Background: This workshop offers a unique opportunity to trace the long-term, at times stormy, course of a series of treatments initiated when the patient was 13 years old, the last episode ending when she was 38. The challenges were many, as were, at least in her view, the mistakes. Now without a single symptom of illness, and after earning her doctorate in psychology, she offers a perspective on her experience. A well-known clinician/scientist who has followed her care, offers his.
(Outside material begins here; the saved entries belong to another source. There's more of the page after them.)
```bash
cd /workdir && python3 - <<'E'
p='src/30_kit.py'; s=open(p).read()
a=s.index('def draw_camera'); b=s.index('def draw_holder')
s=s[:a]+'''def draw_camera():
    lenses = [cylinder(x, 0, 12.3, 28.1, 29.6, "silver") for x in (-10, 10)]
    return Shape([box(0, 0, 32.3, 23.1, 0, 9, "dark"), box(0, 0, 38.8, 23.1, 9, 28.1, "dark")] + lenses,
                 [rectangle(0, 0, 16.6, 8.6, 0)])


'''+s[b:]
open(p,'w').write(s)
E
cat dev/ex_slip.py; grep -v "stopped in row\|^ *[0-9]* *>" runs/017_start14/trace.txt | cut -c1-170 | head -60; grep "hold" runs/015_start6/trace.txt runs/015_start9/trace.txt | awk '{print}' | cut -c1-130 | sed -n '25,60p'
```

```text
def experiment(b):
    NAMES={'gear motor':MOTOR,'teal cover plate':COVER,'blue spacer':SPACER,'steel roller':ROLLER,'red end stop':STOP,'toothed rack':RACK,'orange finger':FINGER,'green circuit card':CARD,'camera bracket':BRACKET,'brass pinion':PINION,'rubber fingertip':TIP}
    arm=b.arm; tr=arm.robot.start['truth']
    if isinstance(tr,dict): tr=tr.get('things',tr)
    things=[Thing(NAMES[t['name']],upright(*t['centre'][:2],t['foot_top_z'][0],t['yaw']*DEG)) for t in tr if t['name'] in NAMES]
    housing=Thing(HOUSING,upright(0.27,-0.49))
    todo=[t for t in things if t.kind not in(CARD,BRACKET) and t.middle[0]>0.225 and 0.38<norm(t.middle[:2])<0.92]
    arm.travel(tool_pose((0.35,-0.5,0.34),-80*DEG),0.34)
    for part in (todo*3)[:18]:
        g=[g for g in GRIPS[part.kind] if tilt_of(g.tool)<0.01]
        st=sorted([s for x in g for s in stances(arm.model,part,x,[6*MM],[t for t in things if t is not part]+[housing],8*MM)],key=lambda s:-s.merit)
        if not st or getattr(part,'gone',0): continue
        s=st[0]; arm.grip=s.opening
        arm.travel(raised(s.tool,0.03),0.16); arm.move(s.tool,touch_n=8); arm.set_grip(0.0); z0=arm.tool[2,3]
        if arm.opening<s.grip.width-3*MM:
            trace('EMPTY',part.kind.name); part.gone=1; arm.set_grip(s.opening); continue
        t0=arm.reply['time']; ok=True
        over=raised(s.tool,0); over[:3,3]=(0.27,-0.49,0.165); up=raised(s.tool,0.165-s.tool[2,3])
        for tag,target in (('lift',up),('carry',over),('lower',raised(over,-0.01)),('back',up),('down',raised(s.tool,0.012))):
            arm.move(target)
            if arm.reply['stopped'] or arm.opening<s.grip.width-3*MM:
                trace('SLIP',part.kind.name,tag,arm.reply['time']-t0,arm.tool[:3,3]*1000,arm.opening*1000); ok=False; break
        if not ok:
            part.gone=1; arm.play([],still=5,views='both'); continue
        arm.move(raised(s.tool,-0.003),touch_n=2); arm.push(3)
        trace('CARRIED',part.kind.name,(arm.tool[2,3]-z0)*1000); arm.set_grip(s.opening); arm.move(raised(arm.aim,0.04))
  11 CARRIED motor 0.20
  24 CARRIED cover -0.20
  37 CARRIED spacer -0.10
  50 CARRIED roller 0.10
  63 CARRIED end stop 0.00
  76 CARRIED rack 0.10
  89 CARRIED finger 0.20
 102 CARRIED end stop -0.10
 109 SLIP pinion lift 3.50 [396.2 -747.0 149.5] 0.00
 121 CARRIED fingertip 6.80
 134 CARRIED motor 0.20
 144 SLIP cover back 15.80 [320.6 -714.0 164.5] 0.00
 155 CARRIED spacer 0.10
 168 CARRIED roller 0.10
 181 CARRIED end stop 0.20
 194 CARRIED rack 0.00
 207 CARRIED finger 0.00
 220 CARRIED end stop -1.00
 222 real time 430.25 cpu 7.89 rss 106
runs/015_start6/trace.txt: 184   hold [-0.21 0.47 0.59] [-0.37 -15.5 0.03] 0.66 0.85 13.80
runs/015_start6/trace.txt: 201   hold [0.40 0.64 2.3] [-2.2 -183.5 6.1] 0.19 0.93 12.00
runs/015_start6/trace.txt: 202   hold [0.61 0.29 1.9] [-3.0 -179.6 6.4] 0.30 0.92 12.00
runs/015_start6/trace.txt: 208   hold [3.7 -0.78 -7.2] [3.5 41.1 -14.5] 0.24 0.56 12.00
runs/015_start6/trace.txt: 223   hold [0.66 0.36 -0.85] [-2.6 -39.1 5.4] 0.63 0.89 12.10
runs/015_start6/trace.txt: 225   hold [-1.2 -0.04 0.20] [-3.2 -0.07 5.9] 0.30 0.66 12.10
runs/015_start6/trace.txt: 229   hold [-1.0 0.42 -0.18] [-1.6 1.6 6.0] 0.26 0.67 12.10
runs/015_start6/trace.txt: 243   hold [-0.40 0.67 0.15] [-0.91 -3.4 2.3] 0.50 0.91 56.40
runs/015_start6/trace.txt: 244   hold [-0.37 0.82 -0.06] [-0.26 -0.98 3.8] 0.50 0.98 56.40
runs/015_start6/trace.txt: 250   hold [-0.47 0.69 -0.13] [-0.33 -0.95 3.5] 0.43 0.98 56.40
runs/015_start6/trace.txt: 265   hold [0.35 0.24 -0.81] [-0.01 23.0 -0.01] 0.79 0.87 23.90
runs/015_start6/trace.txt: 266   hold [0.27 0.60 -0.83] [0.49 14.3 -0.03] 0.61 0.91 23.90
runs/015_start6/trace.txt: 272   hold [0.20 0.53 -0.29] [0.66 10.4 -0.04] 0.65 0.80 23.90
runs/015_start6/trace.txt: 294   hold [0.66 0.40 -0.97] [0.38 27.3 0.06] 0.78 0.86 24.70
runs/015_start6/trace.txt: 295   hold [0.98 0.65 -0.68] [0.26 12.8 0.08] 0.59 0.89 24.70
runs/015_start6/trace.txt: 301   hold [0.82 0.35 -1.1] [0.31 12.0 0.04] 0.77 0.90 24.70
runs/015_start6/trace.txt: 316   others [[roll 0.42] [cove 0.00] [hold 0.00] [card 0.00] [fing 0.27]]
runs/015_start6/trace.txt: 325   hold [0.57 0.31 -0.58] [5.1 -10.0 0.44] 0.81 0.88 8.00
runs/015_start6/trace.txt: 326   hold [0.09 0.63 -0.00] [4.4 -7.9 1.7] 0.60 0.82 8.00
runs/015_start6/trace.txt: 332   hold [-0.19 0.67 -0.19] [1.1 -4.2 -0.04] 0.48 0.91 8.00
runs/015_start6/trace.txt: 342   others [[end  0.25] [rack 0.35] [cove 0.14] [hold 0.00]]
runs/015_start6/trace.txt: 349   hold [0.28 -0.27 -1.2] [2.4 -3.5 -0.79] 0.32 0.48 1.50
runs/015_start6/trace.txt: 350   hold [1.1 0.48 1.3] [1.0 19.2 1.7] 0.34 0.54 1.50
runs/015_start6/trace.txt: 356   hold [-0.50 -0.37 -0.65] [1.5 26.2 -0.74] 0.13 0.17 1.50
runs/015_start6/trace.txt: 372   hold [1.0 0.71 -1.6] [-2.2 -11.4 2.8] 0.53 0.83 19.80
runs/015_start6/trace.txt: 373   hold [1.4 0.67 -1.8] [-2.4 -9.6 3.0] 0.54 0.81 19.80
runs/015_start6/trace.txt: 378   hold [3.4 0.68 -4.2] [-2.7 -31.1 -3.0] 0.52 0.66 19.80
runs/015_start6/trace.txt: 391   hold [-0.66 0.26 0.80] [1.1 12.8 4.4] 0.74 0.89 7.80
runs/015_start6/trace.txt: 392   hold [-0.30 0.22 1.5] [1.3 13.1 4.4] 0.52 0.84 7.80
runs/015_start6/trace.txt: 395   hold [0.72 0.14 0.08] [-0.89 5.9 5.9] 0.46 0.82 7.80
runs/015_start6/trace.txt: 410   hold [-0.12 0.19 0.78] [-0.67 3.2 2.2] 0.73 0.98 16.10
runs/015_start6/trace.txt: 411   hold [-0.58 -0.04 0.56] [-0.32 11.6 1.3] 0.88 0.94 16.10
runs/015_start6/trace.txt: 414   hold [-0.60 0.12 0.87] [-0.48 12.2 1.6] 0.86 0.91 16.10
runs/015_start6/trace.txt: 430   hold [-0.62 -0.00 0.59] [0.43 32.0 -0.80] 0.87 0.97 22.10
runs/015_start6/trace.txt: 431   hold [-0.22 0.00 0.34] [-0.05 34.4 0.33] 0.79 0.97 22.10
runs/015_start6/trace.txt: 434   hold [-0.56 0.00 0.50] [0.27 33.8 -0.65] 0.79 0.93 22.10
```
Objectives: 1) Following this workshop, participants will know how to define recovery in anorexia nervosa. 2) Following this workshop, participants will better understand treatment related impediments to beneficial outcome in therapy. 3) Following this workshop, participants will better understand subtleties in the management of treatment of anorexia nervosa and important elements in the psychotherapeutic relationship.
Recovery from anorexia nervosa (AN) follows an unpredictable path. Rarely does it come quick; there is no single trajectory, no infallible indicators of how a treatment will play out. Opinions about the recovery process vary, depending on whose perspective is being sought. The patient—the former patient—sees it one way, but there is no guarantee that the opinion of others, therapist, partners, loved ones will concur.
This workshop addresses the question in a unique fashion: A former patient, a doctoral level psychologist, will share her account of a treatment that unfolded over 25 years; a well-known authority—he has investigated and treated eating disorders for more than four decades, who has observed the care she received from a distance, will offer his point of view as Discussant.
Several points will be discussed. Importantly, the former patient will consider (1) how each of the treatment experiences varied in philosophy and the specifics of the management approach; (2) how the various treatments were directed and integrated across the multi-disciplinary staff; (3) how her protests and resistances—and there were many—were addressed, with what explanations; (4) whether withholding information about weight change (although her treatment experiences were not consistent in this regard) was beneficial in any way to the ultimate recovery, and did her point of view change over time; and finally (5), looking back, what aspects of this treatment are now recalled as influential, elements seen in a positive light, elements perceived as detrimental.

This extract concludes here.